In 2021, Ferro was the understudy to Gabriel Fries in Metropolis Performing Arts Centre's production of Baskerville: A Sherlock Holmes Mystery. As theaters in Chicago have reopened in April, Ferro became involved in the process of rehearsing Sigman Brothers' delayed production of Rip Van Winkle, now airing as a streaming musical over Facebook Live. Ferro also appeared in Oil Lamp Theater's production of Shipwrecked: An Entertainment by Donald Margulies, which was the second of 2 productions of the theater company to be produced outdoors.
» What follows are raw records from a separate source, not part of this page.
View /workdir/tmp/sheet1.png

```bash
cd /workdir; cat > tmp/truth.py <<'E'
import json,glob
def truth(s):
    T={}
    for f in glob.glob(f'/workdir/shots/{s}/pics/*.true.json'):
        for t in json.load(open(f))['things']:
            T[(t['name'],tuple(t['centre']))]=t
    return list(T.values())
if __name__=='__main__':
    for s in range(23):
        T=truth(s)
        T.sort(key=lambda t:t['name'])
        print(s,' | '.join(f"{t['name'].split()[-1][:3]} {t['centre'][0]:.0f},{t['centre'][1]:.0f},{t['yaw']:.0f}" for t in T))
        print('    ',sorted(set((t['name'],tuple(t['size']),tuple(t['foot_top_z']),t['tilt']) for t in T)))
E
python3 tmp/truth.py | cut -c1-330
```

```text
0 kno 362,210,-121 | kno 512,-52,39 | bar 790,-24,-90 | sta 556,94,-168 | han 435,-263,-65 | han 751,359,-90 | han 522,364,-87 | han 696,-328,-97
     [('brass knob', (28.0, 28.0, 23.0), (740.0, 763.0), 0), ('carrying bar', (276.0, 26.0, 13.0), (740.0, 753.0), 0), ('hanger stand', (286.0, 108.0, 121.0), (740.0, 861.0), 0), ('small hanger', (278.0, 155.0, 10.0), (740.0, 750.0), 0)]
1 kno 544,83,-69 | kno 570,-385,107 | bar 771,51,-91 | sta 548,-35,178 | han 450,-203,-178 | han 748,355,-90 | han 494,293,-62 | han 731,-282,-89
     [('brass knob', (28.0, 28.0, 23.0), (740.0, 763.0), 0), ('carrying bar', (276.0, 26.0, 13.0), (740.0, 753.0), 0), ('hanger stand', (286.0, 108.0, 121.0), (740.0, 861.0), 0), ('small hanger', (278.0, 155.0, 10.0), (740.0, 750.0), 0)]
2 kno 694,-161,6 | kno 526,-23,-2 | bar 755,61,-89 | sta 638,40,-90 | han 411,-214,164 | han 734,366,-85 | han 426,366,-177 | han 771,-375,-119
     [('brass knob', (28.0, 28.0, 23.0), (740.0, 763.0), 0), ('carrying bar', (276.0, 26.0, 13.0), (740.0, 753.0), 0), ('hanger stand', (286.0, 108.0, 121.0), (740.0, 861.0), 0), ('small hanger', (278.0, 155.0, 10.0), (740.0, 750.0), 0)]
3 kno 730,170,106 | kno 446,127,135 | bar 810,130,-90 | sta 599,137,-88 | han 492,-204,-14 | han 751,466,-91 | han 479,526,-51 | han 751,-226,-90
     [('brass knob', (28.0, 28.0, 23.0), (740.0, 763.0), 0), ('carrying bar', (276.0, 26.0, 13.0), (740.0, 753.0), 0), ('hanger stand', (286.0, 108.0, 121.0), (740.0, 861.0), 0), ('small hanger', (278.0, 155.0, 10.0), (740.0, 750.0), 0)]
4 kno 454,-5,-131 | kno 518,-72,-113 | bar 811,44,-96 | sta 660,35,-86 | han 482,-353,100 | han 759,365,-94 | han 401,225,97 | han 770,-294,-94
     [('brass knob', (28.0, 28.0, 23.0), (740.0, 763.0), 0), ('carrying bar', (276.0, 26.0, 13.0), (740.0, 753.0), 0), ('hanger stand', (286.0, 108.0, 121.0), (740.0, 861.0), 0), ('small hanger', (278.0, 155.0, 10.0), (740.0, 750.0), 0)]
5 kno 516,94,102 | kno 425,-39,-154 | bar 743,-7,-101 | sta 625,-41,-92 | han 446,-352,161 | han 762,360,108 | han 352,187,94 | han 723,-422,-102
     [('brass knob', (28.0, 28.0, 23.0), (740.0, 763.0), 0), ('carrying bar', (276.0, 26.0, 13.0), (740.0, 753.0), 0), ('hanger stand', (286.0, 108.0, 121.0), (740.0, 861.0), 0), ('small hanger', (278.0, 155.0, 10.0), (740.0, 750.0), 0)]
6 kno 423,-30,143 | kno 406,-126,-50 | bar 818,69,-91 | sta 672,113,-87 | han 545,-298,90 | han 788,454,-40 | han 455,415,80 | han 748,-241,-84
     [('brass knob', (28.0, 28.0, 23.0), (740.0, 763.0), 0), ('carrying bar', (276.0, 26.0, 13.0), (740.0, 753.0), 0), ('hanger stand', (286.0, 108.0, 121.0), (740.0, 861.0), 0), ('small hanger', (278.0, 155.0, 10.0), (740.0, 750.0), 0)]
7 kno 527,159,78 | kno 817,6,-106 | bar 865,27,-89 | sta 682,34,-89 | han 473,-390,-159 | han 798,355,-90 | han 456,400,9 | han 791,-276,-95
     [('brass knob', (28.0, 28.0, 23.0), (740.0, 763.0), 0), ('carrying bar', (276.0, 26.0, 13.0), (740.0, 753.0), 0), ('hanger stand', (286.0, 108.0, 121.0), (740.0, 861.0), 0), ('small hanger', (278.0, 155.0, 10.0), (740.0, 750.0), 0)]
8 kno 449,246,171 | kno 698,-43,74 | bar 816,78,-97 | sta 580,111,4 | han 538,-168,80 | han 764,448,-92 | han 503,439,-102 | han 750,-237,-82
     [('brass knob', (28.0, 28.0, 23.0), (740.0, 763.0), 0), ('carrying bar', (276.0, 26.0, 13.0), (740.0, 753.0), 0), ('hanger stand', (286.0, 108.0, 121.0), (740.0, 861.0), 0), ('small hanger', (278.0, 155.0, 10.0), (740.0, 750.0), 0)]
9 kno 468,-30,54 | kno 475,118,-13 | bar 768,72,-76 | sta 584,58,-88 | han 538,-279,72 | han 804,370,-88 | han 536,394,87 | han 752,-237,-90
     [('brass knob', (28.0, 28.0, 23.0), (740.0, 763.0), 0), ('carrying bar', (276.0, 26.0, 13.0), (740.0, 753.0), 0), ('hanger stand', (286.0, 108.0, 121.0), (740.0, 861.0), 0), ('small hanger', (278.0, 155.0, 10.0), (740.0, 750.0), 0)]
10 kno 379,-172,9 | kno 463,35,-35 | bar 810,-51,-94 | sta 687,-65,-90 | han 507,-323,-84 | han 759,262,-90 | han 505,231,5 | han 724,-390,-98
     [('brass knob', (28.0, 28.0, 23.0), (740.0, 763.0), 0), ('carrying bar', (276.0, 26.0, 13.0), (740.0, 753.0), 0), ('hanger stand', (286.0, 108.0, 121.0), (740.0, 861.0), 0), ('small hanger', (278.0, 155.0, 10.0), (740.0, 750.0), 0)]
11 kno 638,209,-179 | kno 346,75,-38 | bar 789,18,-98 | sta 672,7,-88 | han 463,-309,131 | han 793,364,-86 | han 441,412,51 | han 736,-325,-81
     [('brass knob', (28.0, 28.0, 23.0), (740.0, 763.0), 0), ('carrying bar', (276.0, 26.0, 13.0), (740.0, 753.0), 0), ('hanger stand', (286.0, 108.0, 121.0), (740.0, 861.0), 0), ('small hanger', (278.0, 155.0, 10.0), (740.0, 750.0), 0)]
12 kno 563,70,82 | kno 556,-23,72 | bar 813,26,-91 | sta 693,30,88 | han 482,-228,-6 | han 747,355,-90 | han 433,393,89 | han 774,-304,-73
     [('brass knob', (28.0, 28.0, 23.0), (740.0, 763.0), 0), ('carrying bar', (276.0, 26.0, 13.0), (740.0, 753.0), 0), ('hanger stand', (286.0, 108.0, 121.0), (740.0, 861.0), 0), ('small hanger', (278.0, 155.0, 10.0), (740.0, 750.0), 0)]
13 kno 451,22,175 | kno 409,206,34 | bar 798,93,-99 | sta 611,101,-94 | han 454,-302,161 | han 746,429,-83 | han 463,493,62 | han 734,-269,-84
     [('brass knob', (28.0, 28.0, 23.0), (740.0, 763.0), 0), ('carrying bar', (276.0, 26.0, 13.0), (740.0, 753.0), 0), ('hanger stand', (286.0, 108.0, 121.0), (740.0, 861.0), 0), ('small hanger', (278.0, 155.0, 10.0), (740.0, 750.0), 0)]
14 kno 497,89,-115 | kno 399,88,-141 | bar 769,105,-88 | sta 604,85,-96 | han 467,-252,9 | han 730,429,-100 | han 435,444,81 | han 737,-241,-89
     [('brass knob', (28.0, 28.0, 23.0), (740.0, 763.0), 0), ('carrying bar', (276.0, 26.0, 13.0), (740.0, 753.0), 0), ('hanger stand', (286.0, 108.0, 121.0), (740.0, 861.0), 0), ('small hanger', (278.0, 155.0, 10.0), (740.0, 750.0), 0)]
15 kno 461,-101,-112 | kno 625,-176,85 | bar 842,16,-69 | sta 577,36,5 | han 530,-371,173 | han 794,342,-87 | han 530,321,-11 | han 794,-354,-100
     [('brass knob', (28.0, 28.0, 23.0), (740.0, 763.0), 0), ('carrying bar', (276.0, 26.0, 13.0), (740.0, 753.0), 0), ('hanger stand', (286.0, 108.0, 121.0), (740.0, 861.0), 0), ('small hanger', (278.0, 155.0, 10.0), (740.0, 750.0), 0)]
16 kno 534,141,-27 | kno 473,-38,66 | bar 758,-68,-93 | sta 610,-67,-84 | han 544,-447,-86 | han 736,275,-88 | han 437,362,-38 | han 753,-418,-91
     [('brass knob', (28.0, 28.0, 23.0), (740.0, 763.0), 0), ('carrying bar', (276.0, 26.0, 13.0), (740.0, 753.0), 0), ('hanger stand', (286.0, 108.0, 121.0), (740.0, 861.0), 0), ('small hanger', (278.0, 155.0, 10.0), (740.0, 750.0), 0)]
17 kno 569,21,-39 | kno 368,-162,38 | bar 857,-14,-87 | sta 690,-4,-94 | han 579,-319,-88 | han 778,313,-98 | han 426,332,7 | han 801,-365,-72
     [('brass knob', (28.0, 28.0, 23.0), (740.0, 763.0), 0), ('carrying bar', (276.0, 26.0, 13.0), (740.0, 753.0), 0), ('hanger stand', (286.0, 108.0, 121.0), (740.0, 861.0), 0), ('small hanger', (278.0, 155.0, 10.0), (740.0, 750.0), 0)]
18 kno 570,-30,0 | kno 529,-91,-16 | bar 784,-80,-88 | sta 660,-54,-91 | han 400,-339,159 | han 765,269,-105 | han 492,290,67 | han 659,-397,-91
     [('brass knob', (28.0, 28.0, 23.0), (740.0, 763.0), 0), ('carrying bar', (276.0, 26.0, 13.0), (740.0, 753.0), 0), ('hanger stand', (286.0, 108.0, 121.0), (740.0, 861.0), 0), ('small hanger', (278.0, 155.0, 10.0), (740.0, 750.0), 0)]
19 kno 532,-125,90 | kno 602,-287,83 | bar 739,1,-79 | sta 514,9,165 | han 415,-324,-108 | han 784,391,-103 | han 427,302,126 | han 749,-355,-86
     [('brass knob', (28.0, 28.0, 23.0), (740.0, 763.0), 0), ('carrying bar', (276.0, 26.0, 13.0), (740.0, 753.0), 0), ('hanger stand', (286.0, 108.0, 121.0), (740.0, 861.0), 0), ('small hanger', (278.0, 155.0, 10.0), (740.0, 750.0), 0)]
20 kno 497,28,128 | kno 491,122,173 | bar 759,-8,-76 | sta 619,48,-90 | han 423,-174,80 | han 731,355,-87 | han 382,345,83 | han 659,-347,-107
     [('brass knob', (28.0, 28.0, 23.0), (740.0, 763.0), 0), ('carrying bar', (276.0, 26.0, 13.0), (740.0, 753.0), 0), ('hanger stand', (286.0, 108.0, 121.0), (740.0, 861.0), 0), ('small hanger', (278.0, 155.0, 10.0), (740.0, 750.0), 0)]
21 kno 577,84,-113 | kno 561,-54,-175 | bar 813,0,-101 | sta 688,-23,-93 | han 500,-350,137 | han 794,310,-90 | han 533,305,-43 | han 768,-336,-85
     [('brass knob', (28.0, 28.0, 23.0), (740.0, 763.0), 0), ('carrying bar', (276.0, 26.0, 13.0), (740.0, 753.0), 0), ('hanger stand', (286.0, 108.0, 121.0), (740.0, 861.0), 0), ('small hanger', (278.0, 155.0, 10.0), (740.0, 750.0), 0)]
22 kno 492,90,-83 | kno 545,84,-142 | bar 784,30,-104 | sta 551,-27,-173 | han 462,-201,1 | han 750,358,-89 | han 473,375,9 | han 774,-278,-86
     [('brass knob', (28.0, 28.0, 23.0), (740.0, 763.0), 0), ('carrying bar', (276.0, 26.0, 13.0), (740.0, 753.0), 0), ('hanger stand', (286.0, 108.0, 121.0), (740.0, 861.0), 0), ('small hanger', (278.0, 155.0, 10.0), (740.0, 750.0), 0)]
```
Alan Bresloff of Around The Town Chicago writes, "...one of the highlights of the experience is Van Ferro ( player 2) who plays old men, dogs, babies, teen-agers and every other man in the show. He also does some women to show his wide range. He is worth the trip to Glenview...". The production was also cited as Highly Recommended by the magazine. Ferro is also appearing in Sigman Brothers' Christmas Sonata, an original musical written for the five actors playing in the production, for Christmas 2021.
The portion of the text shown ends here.